Conclusione procedimento di mediazione: esiti possibili (analisi art. 11 d.lgs. n. 28/2010)

Il procedimento di mediazione può concludersi in modo positivo se si raggiunge l’accordo, negativo se le parti non si conciliano

Il procedimento di mediazione: fasi
La mediazione, come emerge dalla formulazione letterale degli articoli che compongono il decreto legislativo n. 28/2010, è un procedimento e come tale si compone di varie fasi.

Deposito della domanda e avvio della mediazione
La prima fase è rappresentata dall’avvio della procedura. Essa può essere volontaria, se la mediazione è facoltativa; obbligatoria, se la procedura è prevista dalla legge come condizione di procedibilità (art. 5) o quando la mediazione è disposta dal giudice (mediazione demandata art. 5 ter). La domanda per avviare la mediazione, che può essere intrapresa per risolvere le controversie che abbiano ad oggetto i diritti disponibili in materia civile e commerciale, deve essere depositata presso l’organismo di mediazione territorialmente competente. Lo stesso può coincidere con uno degli organismi presenti nelle tante sedi territoriali di ADRcenter

Comunicazione della domanda di mediazione
Depositata la domanda di mediazione l’organismo provvede a comunicare alle parti diverse informazioni, tra le quali la data del primo incontro.

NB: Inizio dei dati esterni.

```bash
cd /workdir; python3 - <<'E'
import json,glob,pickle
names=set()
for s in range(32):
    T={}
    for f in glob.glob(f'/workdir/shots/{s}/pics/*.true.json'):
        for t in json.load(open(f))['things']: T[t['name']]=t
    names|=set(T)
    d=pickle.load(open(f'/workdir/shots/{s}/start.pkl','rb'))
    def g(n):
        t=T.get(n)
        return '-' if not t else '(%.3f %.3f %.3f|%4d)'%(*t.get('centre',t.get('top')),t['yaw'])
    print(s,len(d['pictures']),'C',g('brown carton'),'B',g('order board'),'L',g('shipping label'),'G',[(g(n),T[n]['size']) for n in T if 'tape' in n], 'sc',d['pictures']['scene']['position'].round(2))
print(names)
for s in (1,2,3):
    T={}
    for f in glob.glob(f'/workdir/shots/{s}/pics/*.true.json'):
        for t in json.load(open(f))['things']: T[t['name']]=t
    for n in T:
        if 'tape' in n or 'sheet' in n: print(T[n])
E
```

Primo incontro di mediazione
Il primo incontro di mediazione, al quale devono partecipare le parti personalmente (o un loro rappresentante munito di delega specifica e sostanziale se sussistono gravi motivi che impediscono la partecipazione diretta dell’interessato) è guidato dal mediatore. Costui descrive la funzione e le modalità in cui si svolgerà la mediazione e si adopera affinché le parti possano giungere subito a un accordo. Il primo incontro di mediazione può avere tre esiti diversi:

  • le parti raggiungono subito un accordo;
  • le parti non trovano un accordo;
  • il mediatore fissa un nuovo incontro perché le e parti necessitano di confronti ulteriori per giungere a un accordo.

Incontri di mediazione
Il terzo esito del primo incontro di mediazione è quello più frequente. Nella realtà è molto difficile infatti che le parti raggiungano un accordo al termine del primo incontro di mediazione. Quando la controversia è complessa e durante gli incontri emerge la necessita di approfondimenti anche di tipo tecnico, gli incontri possono essere diversi e numerosi, nel rispetto ovviamente della durata massima di tre mesi prorogabile di altri tre. La richiesta di consulenti può essere sollevata dalle parti o dal mediatore, che può avvalersi a tale fine di tecnici iscritti negli albi tenuti dai tribunali. Nel corso dei vari incontri il mediatore ha anche la facoltà dei formulare una proposta di conciliazione: se le parti non riescono a trovare un accordo; e gliene hanno fatto richiesta comune durante il procedimento.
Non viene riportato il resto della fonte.